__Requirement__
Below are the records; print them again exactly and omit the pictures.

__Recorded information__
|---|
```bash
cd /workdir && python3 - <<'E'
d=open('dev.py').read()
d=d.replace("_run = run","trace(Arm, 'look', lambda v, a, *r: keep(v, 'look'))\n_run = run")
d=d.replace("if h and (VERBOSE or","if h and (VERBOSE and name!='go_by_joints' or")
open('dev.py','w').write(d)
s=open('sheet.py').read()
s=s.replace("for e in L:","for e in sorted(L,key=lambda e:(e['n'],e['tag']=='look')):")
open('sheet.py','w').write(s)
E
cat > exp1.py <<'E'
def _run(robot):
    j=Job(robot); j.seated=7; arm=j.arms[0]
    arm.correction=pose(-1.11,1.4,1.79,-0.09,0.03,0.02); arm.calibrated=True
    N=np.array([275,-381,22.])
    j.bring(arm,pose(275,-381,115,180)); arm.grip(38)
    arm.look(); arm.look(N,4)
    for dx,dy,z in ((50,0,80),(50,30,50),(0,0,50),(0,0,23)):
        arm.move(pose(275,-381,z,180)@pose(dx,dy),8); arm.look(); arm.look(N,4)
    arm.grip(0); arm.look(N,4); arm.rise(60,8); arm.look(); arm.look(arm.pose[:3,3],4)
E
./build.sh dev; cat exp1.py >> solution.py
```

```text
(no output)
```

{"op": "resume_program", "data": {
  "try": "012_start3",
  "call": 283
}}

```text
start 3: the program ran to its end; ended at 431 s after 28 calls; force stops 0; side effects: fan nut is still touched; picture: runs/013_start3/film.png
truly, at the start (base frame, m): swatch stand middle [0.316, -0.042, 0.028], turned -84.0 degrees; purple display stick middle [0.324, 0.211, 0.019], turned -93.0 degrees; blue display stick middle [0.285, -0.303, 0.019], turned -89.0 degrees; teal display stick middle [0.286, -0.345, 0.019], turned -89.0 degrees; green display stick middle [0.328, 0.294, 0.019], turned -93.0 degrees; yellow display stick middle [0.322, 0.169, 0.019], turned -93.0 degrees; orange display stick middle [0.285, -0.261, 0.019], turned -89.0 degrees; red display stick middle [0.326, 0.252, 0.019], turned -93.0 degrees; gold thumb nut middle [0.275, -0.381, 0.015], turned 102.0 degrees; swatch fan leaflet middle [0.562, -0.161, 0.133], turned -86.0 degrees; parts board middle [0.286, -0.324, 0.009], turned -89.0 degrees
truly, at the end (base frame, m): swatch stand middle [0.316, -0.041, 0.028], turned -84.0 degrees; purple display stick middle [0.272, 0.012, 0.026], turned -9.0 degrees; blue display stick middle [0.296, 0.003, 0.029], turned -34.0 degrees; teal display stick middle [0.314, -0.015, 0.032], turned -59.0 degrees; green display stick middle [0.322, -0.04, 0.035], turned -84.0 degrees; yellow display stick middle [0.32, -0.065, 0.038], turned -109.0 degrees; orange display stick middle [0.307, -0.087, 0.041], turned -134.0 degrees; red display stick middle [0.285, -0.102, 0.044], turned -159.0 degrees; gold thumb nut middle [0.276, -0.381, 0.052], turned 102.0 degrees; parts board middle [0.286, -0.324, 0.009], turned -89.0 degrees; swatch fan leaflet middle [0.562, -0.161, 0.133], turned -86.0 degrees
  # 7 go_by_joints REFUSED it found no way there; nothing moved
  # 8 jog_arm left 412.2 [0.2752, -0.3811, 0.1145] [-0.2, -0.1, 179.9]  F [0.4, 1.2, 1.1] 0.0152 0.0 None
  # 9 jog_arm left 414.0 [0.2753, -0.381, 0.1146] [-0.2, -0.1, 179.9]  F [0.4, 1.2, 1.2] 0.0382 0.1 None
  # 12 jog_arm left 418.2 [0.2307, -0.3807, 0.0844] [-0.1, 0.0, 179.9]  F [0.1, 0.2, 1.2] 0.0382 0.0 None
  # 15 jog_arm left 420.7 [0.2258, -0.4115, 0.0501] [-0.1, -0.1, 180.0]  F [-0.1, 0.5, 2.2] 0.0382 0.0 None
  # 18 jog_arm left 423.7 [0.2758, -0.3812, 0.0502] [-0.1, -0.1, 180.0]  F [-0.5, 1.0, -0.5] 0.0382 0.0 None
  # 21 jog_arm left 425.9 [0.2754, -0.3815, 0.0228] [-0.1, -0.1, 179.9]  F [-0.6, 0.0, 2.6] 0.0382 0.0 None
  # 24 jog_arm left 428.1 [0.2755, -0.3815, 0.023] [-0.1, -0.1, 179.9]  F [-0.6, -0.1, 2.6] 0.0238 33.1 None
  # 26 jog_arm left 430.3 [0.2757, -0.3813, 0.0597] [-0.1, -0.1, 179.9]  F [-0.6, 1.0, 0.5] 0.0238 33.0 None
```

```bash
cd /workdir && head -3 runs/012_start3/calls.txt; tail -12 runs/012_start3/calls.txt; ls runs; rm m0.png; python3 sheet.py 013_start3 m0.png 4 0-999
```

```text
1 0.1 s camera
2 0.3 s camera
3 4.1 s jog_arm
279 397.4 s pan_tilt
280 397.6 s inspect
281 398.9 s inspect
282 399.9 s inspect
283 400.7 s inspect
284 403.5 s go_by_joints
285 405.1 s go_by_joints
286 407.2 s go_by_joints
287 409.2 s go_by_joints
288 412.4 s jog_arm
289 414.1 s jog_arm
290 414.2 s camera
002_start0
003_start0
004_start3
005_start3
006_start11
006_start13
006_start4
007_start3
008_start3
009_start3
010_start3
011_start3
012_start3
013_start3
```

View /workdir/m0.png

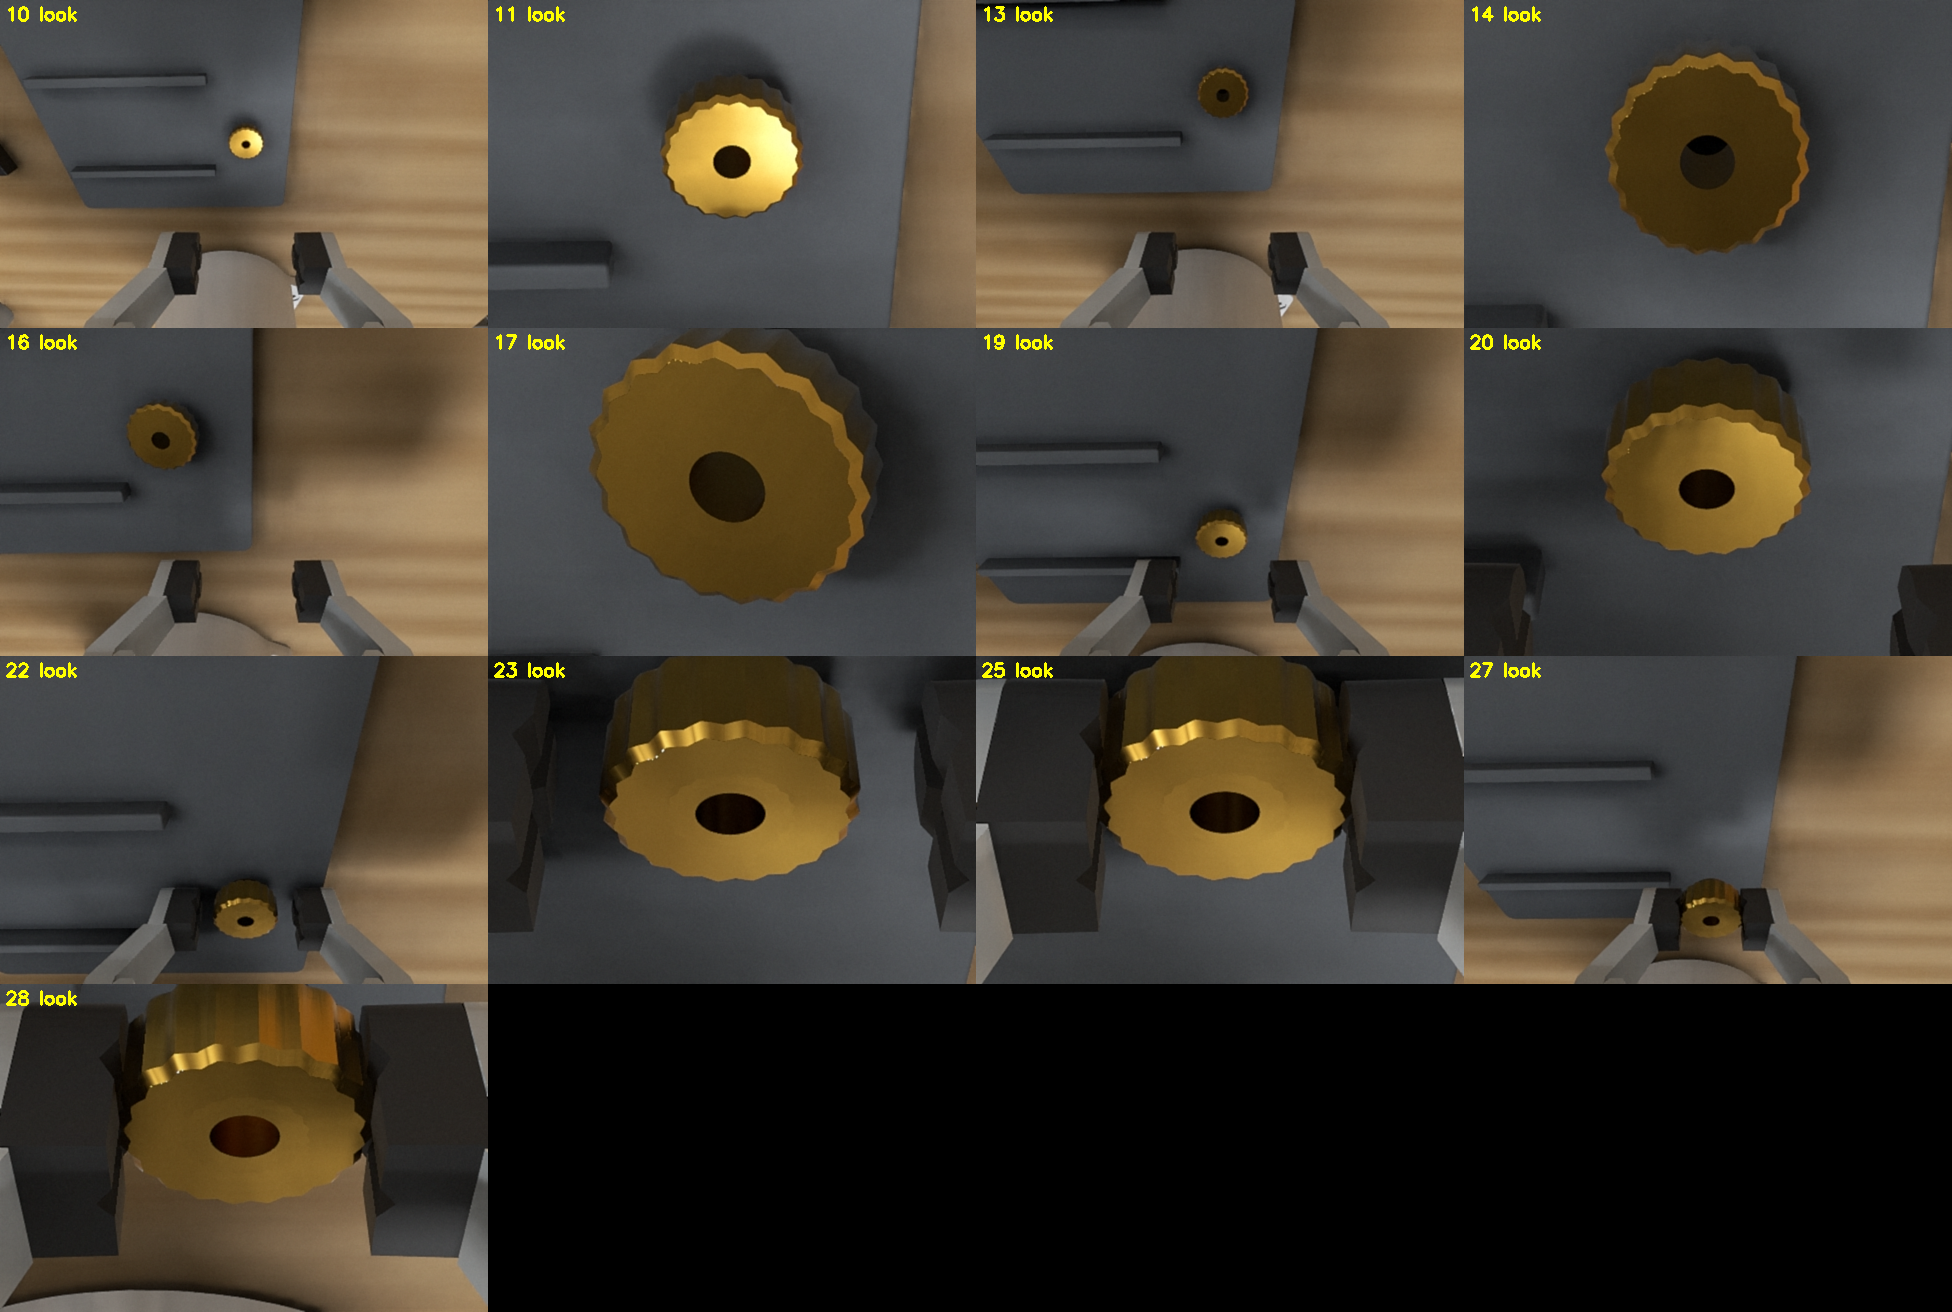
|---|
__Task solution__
```bash
cd /workdir && python3 - <<'E'
d=open('dev.py').read()
d=d.replace("_run = run","trace(Arm, 'look', lambda v, a, *r: keep(v, 'look'))\n_run = run")
d=d.replace("if h and (VERBOSE or","if h and (VERBOSE and name!='go_by_joints' or")
open('dev.py','w').write(d)
s=open('sheet.py').read()
s=s.replace("for e in L:","for e in sorted(L,key=lambda e:(e['n'],e['tag']=='look')):")
open('sheet.py','w').write(s)
E
cat > exp1.py <<'E'
def _run(robot):
    j=Job(robot); j.seated=7; arm=j.arms[0]
    arm.correction=pose(-1.11,1.4,1.79,-0.09,0.03,0.02); arm.calibrated=True
    N=np.array([275,-381,22.])
    j.bring(arm,pose(275,-381,115,180)); arm.grip(38)
    arm.look(); arm.look(N,4)
    for dx,dy,z in ((50,0,80),(50,30,50),(0,0,50),(0,0,23)):
        arm.move(pose(275,-381,z,180)@pose(dx,dy),8); arm.look(); arm.look(N,4)
    arm.grip(0); arm.look(N,4); arm.rise(60,8); arm.look(); arm.look(arm.pose[:3,3],4)
E
./build.sh dev; cat exp1.py >> solution.py
```

```text
(no output)
```

{"op": "resume_program", "data": {
  "try": "012_start3",
  "call": 283
}}

```text
start 3: the program ran to its end; ended at 431 s after 28 calls; force stops 0; side effects: fan nut is still touched; picture: runs/013_start3/film.png
truly, at the start (base frame, m): swatch stand middle [0.316, -0.042, 0.028], turned -84.0 degrees; purple display stick middle [0.324, 0.211, 0.019], turned -93.0 degrees; blue display stick middle [0.285, -0.303, 0.019], turned -89.0 degrees; teal display stick middle [0.286, -0.345, 0.019], turned -89.0 degrees; green display stick middle [0.328, 0.294, 0.019], turned -93.0 degrees; yellow display stick middle [0.322, 0.169, 0.019], turned -93.0 degrees; orange display stick middle [0.285, -0.261, 0.019], turned -89.0 degrees; red display stick middle [0.326, 0.252, 0.019], turned -93.0 degrees; gold thumb nut middle [0.275, -0.381, 0.015], turned 102.0 degrees; swatch fan leaflet middle [0.562, -0.161, 0.133], turned -86.0 degrees; parts board middle [0.286, -0.324, 0.009], turned -89.0 degrees
truly, at the end (base frame, m): swatch stand middle [0.316, -0.041, 0.028], turned -84.0 degrees; purple display stick middle [0.272, 0.012, 0.026], turned -9.0 degrees; blue display stick middle [0.296, 0.003, 0.029], turned -34.0 degrees; teal display stick middle [0.314, -0.015, 0.032], turned -59.0 degrees; green display stick middle [0.322, -0.04, 0.035], turned -84.0 degrees; yellow display stick middle [0.32, -0.065, 0.038], turned -109.0 degrees; orange display stick middle [0.307, -0.087, 0.041], turned -134.0 degrees; red display stick middle [0.285, -0.102, 0.044], turned -159.0 degrees; gold thumb nut middle [0.276, -0.381, 0.052], turned 102.0 degrees; parts board middle [0.286, -0.324, 0.009], turned -89.0 degrees; swatch fan leaflet middle [0.562, -0.161, 0.133], turned -86.0 degrees
  # 7 go_by_joints REFUSED it found no way there; nothing moved
  # 8 jog_arm left 412.2 [0.2752, -0.3811, 0.1145] [-0.2, -0.1, 179.9]  F [0.4, 1.2, 1.1] 0.0152 0.0 None
  # 9 jog_arm left 414.0 [0.2753, -0.381, 0.1146] [-0.2, -0.1, 179.9]  F [0.4, 1.2, 1.2] 0.0382 0.1 None
  # 12 jog_arm left 418.2 [0.2307, -0.3807, 0.0844] [-0.1, 0.0, 179.9]  F [0.1, 0.2, 1.2] 0.0382 0.0 None
  # 15 jog_arm left 420.7 [0.2258, -0.4115, 0.0501] [-0.1, -0.1, 180.0]  F [-0.1, 0.5, 2.2] 0.0382 0.0 None
  # 18 jog_arm left 423.7 [0.2758, -0.3812, 0.0502] [-0.1, -0.1, 180.0]  F [-0.5, 1.0, -0.5] 0.0382 0.0 None
  # 21 jog_arm left 425.9 [0.2754, -0.3815, 0.0228] [-0.1, -0.1, 179.9]  F [-0.6, 0.0, 2.6] 0.0382 0.0 None
  # 24 jog_arm left 428.1 [0.2755, -0.3815, 0.023] [-0.1, -0.1, 179.9]  F [-0.6, -0.1, 2.6] 0.0238 33.1 None
  # 26 jog_arm left 430.3 [0.2757, -0.3813, 0.0597] [-0.1, -0.1, 179.9]  F [-0.6, 1.0, 0.5] 0.0238 33.0 None
```

```bash
cd /workdir && head -3 runs/012_start3/calls.txt; tail -12 runs/012_start3/calls.txt; ls runs; rm m0.png; python3 sheet.py 013_start3 m0.png 4 0-999
```

```text
1 0.1 s camera
2 0.3 s camera
3 4.1 s jog_arm
279 397.4 s pan_tilt
280 397.6 s inspect
281 398.9 s inspect
282 399.9 s inspect
283 400.7 s inspect
284 403.5 s go_by_joints
285 405.1 s go_by_joints
286 407.2 s go_by_joints
287 409.2 s go_by_joints
288 412.4 s jog_arm
289 414.1 s jog_arm
290 414.2 s camera
002_start0
003_start0
004_start3
005_start3
006_start11
006_start13
006_start4
007_start3
008_start3
009_start3
010_start3
011_start3
012_start3
013_start3
```

View /workdir/m0.png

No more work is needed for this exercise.